We will adopt a "S2S-First" authentication and authorization pattern for the iam-service.

  1. iam-service is S2S Only: The iam-service will only handle server-to-server (S2S) authenticated requests. It will not process end-user JWTs or manage user-level permissions directly for incoming API calls. Its endpoints will be protected by middleware that expects and validates a service identity (e.g., via an API key or a machine-to-machine JWT).

  2. BFFs Handle User Authorization: Backend-for-Frontend (BFF) services, like admin-bff, are responsible for handling all user-facing authentication and authorization.

    • The BFF will validate the end-user's token.
    • It will check the user's roles and permissions (e.g., "is this user a Super Admin?").
    • If the user is authorized to perform an action, the BFF will then make a S2S call to the iam-service on the user's behalf.
  3. Event Emission for Audit Trail: All state changes within the iam-service (e.g., TenantCreated, RoleAssigned) must trigger the emission of a domain event. This creates a non-repudiable audit trail of all actions performed, regardless of which service initiated the S2S call.

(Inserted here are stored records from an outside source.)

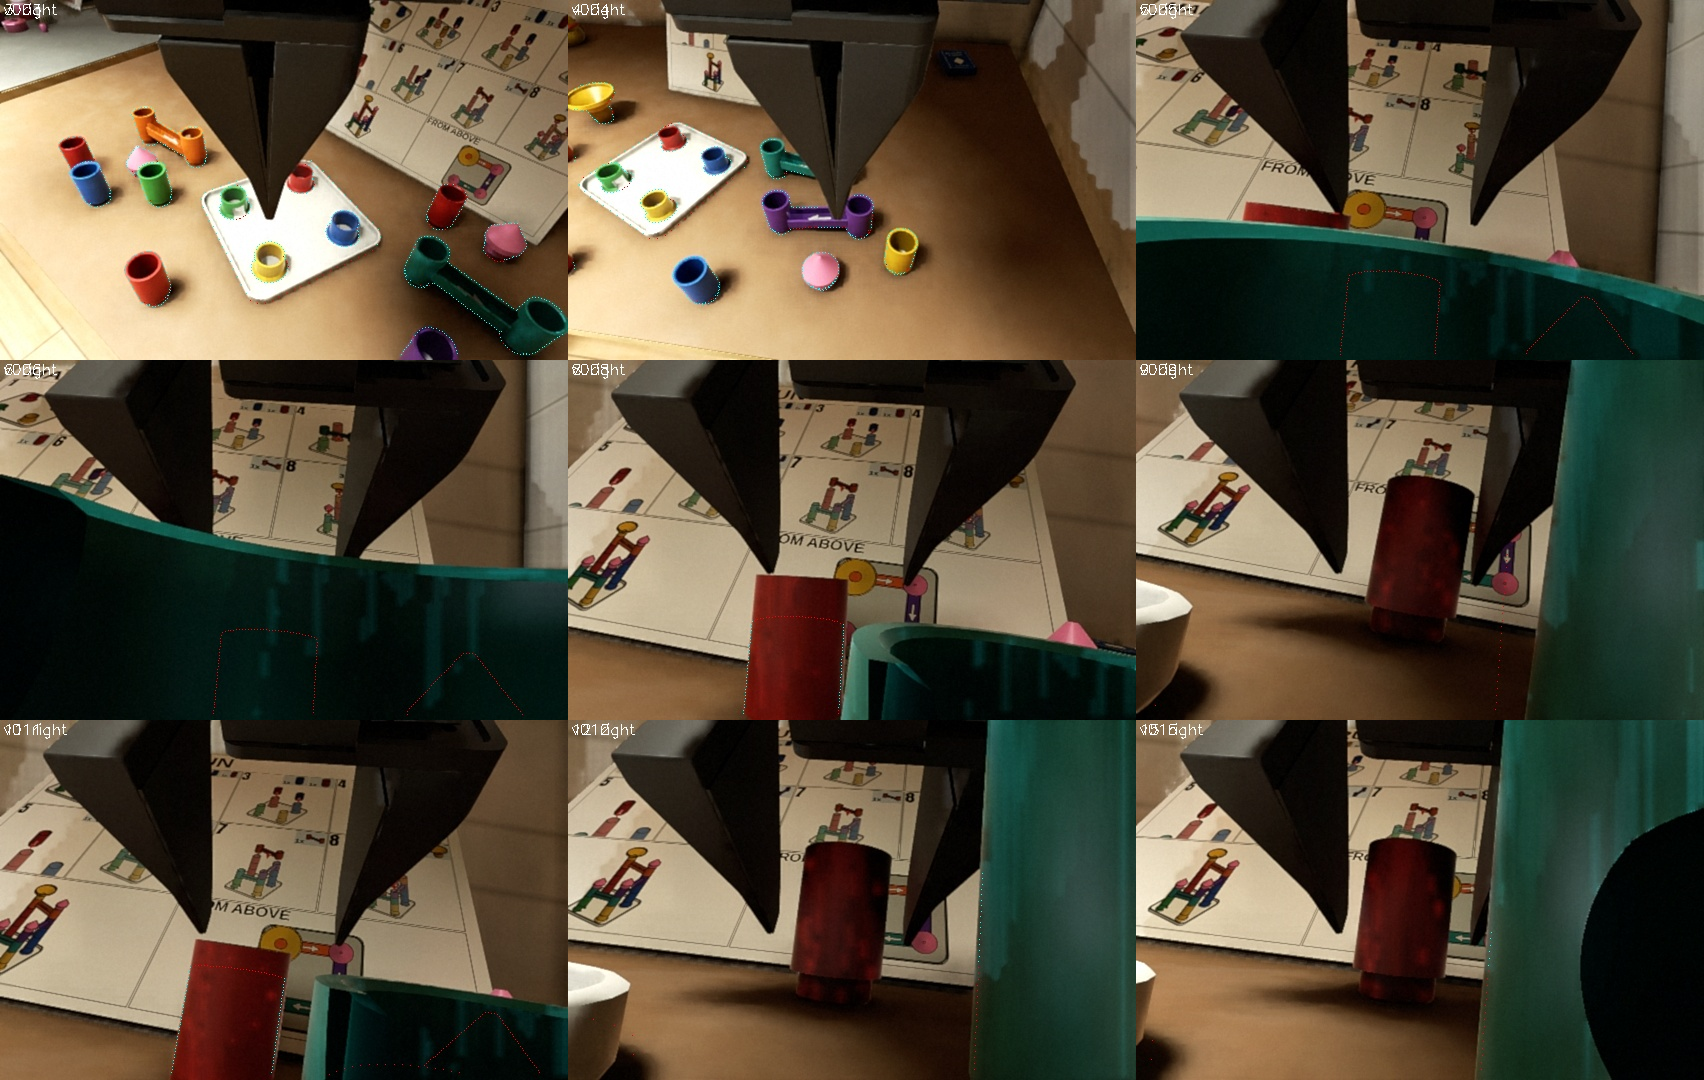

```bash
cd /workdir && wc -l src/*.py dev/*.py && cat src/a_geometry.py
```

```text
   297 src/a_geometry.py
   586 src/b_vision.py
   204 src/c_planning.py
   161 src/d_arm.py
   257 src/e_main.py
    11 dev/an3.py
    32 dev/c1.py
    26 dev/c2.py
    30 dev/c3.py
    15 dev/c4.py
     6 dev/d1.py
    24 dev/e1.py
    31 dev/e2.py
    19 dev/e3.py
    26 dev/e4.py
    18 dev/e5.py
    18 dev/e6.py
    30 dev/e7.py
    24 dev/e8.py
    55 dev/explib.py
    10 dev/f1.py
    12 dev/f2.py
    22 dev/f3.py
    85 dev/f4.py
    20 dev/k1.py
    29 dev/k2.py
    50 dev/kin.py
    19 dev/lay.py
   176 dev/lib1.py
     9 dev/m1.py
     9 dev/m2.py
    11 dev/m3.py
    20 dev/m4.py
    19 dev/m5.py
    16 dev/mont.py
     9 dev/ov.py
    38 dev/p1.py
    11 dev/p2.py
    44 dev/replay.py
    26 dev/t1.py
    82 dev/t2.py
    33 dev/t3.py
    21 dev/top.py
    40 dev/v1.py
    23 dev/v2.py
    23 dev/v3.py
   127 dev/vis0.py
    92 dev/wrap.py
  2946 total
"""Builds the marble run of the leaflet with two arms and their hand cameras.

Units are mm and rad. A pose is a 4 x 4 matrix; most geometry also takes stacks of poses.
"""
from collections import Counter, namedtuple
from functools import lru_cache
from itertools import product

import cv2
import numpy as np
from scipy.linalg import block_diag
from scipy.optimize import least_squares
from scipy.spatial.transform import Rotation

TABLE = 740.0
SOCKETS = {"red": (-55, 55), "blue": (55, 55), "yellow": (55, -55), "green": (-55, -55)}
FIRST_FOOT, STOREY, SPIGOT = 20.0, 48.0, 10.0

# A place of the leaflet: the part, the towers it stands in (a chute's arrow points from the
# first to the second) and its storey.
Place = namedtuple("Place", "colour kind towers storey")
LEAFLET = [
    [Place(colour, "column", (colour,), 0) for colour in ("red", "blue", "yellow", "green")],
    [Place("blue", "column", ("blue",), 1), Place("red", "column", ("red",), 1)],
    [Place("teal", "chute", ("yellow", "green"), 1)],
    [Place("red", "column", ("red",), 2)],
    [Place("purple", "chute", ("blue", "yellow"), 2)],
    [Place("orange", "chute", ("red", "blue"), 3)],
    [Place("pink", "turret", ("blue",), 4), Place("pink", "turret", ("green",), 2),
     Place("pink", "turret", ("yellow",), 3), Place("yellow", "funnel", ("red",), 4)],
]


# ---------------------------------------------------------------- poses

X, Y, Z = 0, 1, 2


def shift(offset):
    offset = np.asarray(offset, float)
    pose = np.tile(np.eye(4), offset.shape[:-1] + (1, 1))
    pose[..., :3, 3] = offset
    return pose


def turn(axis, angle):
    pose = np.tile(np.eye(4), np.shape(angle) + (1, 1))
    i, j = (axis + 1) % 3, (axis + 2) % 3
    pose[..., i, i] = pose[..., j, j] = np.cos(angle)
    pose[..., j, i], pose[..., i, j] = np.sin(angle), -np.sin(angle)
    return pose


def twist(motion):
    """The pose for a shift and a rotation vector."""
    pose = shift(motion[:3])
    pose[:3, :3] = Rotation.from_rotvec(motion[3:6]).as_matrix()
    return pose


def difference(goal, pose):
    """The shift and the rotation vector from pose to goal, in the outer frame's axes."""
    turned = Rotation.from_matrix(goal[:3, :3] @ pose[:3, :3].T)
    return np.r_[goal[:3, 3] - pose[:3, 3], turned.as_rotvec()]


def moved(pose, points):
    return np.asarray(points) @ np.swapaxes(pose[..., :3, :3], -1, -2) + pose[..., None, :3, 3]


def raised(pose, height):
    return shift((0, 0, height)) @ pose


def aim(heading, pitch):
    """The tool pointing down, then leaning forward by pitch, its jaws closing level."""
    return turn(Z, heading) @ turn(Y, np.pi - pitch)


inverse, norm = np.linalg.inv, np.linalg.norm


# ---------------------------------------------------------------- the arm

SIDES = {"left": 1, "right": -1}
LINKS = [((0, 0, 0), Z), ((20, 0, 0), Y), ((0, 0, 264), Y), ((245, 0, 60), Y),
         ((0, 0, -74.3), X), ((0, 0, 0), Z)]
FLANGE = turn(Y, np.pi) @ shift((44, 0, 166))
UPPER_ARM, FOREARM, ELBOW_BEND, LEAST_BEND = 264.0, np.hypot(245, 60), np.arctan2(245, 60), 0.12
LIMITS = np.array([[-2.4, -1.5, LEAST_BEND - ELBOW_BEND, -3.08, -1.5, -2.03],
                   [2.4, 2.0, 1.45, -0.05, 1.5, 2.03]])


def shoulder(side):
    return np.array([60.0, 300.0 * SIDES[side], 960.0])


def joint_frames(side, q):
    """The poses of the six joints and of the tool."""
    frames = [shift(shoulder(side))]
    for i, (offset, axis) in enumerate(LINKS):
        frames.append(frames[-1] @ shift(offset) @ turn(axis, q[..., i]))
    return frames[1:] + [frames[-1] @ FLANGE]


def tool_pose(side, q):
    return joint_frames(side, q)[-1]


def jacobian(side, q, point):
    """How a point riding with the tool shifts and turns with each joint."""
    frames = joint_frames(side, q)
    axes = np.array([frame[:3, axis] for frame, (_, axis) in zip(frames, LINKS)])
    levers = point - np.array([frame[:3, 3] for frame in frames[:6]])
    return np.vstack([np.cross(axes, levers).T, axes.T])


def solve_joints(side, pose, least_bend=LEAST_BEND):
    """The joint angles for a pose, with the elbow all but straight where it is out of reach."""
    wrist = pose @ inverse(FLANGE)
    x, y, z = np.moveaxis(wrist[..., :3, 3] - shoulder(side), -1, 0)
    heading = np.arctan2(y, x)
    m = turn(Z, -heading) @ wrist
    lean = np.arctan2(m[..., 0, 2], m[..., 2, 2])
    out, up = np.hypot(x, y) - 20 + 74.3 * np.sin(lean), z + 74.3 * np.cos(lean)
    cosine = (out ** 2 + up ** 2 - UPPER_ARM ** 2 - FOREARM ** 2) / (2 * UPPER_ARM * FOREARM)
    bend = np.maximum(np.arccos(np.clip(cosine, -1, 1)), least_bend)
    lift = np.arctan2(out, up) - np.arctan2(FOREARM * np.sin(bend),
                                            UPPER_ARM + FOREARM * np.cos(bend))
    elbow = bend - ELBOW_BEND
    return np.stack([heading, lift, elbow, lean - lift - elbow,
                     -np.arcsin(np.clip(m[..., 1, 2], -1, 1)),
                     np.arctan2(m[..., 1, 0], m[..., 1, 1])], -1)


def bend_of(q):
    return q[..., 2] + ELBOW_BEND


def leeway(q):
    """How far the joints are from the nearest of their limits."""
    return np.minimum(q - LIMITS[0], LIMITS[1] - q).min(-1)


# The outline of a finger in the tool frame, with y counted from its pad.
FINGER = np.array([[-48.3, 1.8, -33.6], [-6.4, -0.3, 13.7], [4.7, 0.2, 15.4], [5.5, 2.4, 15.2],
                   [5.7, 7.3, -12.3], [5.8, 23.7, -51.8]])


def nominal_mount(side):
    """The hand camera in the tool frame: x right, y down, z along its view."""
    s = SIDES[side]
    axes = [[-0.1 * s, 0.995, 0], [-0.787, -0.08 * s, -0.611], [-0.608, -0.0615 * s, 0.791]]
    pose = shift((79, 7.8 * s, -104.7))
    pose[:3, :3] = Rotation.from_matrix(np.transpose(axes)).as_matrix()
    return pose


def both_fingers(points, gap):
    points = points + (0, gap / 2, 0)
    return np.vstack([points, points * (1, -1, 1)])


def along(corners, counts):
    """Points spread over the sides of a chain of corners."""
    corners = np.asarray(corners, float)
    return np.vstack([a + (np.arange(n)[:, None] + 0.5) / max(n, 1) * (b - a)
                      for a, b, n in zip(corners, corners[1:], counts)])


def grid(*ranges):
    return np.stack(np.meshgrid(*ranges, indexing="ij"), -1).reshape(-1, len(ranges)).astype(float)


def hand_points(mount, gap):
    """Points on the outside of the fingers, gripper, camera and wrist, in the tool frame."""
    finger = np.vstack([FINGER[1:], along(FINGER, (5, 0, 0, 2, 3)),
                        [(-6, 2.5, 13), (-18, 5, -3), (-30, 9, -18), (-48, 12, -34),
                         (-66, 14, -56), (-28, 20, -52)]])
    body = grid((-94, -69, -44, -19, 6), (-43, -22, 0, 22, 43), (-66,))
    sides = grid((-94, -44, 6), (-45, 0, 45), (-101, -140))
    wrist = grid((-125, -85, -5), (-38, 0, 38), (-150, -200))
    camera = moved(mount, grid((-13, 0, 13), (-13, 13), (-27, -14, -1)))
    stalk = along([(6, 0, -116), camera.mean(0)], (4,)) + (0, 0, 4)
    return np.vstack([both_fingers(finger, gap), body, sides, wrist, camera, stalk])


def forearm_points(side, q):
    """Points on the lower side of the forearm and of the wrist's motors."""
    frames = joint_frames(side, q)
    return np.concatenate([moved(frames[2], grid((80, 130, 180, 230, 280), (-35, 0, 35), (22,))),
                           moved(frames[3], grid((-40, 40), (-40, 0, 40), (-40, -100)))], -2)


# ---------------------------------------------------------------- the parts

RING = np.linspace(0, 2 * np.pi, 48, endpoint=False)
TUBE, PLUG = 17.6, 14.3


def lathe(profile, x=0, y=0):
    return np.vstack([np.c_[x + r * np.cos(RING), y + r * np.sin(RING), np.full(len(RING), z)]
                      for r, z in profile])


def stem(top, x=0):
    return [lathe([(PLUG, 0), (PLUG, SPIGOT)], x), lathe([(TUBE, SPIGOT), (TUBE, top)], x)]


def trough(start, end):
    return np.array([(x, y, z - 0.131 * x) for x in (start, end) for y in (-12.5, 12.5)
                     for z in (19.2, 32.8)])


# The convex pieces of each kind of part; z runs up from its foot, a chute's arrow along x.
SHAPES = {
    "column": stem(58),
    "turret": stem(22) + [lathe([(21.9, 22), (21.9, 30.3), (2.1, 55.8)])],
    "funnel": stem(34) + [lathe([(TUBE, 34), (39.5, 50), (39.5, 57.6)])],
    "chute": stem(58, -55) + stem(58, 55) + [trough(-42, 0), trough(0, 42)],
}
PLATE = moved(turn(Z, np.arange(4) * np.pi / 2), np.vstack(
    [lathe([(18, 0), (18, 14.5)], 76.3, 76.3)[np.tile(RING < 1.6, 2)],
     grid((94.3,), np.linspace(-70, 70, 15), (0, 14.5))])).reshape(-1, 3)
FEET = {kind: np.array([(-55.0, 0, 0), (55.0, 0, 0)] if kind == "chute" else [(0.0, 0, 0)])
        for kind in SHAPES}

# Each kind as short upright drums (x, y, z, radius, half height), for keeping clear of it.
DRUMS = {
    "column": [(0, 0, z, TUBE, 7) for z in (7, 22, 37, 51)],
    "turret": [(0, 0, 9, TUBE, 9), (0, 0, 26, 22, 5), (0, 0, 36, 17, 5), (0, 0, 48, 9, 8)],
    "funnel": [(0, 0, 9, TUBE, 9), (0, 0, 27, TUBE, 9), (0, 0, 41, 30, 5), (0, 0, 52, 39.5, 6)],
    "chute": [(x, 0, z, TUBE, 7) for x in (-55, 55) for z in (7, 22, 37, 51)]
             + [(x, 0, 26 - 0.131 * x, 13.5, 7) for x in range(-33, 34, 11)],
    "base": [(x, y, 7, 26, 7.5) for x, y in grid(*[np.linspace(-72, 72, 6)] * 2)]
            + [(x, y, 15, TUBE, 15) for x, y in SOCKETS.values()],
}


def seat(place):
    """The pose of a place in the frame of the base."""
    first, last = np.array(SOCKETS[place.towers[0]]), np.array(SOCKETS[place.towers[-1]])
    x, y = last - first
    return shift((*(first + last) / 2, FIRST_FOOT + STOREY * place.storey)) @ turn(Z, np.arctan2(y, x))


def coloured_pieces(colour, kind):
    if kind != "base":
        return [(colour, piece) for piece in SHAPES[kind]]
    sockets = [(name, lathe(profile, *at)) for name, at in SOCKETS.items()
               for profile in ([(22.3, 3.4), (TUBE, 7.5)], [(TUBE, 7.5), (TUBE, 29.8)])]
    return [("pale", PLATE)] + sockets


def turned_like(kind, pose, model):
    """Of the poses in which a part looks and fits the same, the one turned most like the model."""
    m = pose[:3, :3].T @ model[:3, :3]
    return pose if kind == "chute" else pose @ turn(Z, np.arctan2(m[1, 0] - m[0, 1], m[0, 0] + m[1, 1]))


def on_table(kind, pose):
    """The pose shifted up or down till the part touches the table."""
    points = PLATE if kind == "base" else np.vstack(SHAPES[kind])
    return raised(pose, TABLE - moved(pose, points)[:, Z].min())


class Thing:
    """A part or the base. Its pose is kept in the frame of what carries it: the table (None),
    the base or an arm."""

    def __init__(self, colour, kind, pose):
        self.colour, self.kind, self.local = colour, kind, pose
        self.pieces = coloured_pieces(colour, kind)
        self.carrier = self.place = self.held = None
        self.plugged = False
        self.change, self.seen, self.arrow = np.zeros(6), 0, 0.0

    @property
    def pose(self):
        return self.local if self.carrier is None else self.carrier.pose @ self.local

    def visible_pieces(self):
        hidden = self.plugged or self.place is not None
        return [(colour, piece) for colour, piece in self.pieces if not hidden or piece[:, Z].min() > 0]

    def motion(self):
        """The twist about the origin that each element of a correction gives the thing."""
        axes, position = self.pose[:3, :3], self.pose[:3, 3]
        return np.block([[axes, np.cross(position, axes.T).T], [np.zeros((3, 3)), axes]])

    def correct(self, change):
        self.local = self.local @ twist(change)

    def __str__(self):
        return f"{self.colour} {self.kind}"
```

  4. Progressive Complexity (SaaS → PaaS → IaaS): This architecture provides a simple baseline that can be extended:

    • SaaS: The simple model of user auth in the BFF and S2S calls to IAM is sufficient.
    • PaaS: Resource-level permissions can be added later by integrating a dedicated permissions-service (ReBAC).
    • IaaS: For maximum complexity, a full-blown IAM model can be built on top of these primitives.

Consequences

Positive

  • Simplified iam-service: The service has a single, clear responsibility, reducing its complexity and attack surface.
  • Clear Separation of Concerns: User authorization logic is cleanly separated from core IAM policy management.
  • Improved Security: iam-service endpoints are not directly exposed to end-user tokens.
  • Scalability: The pattern allows for simple use cases now while providing a clear path to more complex authorization models (PaaS/IaaS) in the future.

Negative

  • Extra Hop: The BFF introduces an additional network hop, but this is an acceptable trade-off for the clear separation of concerns.
  • BFF Responsibility: The BFF becomes a critical security checkpoint and must be built and tested accordingly.